El colegio se empezó a construir en el año 1935, en la II República licitándose bajo el nombre de Grupo Escolar Huerta de los Granados, porque comprendía dos edificios que se correspondían con los colegios de niños y niñas que se planificaron. El colegio se inauguró a principios del año 1937 con su actual nombre en honor al Protomártir de la Cruzada. Calvo Sotelo había sido asesinado días antes del golpe de estado y los golpistas fueron conscientes desde el principio que tenían que justificar su comportamiento y los juicios y asesinatos a los funcionarios y militares que se habían mantenido fieles a la legalidad y que habían cumplido sus cometidos. El asesinato de Calvo Sotelo se convirtió en la principal excusa para justificar su alzamiento contra la legalidad republicana y fue empleada extensamente durante la guerra.

El aprovechamiento propagandístico fue muy intensivo a lo largo de todo el régimen y especialmente al principio. En prácticamente todas las ciudades se rotularon plazas, calles e instituciones con honores a la figura del protomártir empleada para exaltar el régimen dictatorial. La hemeroteca de ABC permite hacernos una idea de la intensidad de este aprovechamiento. Por ejemplo, durante todo el año 1935, último completo en el que la República estuvo en paz y Calvo Sotelo era un destacado líder político, la búsqueda del término “Calvo Sotelo” genera 134 resultados. Por el contrario, la misma búsqueda produce 217 resultados para el año 1937, en el que ya había fallecido. Es decir, Calvo Sotelo muerto generaba muchas más noticias que vivo. La totalidad de estas noticas se corresponde con crónicas de las decenas de actos de homenaje que se realizaron los cuales tenían todos en común que la República era la que había asesinado directamente al político. Estos homenajes se sucedieron desde el principio de la sublevación como prueba que el 7 de agosto de 1936, el Ayuntamiento de Sevilla denominara plaza Calvo Sotelo la actual Puerta de Jerez “en memoria de un mártir de la Patria”. Entre las distinciones abundaron los cambios de nombres a colegios, como el reseñado el 9 de julio de 1938, “para la exaltación de las grandes figuras de nuestro glorioso Movimiento Nacional”. Para hacernos una idea clara de qué tipo de ceremonias se realizaron es representativa la que tuvo lugar en la Academia de Infantería de San Roque el 24 de mayo de 1938. En dicho acto, tal como indica literalmente ABC, tras la misa de rigor “se descubrieron grandes fotografías con la efigie de los generales Orgaz, Queipo de Llano y Mola, de José Antonio Primo de Rivera, Calvo Sotelo, Hitler y Mussolini”.

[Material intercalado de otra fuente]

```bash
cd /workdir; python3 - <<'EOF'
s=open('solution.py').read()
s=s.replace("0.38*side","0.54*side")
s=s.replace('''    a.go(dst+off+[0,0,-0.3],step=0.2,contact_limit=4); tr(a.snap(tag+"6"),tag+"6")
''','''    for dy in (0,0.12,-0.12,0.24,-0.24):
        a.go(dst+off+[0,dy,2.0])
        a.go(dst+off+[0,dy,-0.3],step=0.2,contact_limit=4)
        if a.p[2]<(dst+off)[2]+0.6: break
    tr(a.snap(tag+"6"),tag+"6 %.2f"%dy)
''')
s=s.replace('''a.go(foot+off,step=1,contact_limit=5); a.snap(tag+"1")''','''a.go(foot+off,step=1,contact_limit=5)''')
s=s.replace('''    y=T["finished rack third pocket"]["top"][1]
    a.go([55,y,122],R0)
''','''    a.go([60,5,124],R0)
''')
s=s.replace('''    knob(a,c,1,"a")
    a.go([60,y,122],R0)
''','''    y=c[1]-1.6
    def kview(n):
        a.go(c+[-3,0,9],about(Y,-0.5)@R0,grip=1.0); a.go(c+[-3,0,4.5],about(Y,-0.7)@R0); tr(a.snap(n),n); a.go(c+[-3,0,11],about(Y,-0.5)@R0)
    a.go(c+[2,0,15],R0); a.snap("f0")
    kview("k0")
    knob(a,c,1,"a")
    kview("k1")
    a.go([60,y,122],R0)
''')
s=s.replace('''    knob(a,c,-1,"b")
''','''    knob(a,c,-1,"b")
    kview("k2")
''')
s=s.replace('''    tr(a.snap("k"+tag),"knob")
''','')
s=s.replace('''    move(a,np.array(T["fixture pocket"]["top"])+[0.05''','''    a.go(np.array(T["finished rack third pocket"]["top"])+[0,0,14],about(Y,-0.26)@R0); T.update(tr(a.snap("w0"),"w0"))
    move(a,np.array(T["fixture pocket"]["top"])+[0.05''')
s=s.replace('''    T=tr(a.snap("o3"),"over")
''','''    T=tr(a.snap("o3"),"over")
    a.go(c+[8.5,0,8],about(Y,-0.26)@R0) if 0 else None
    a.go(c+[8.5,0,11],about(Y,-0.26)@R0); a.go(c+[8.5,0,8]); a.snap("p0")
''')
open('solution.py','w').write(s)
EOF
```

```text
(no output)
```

Si a esto unimos que José Calvo Sotelo no tenía relación directa alguna con Sevilla podemos llegar a la conclusión de que el colegio sevillano se llamó en honor a él únicamente como exaltación y justificación del golpe de estado y del régimen franquista que se estaba formando. Si no hubiera habido golpe de estado no se habría honrado a Calvo Sotelo con un colegio en Sevilla, ni por su actividad política ni por su asesinato, únicamente se hizo como acto de propaganda franquista.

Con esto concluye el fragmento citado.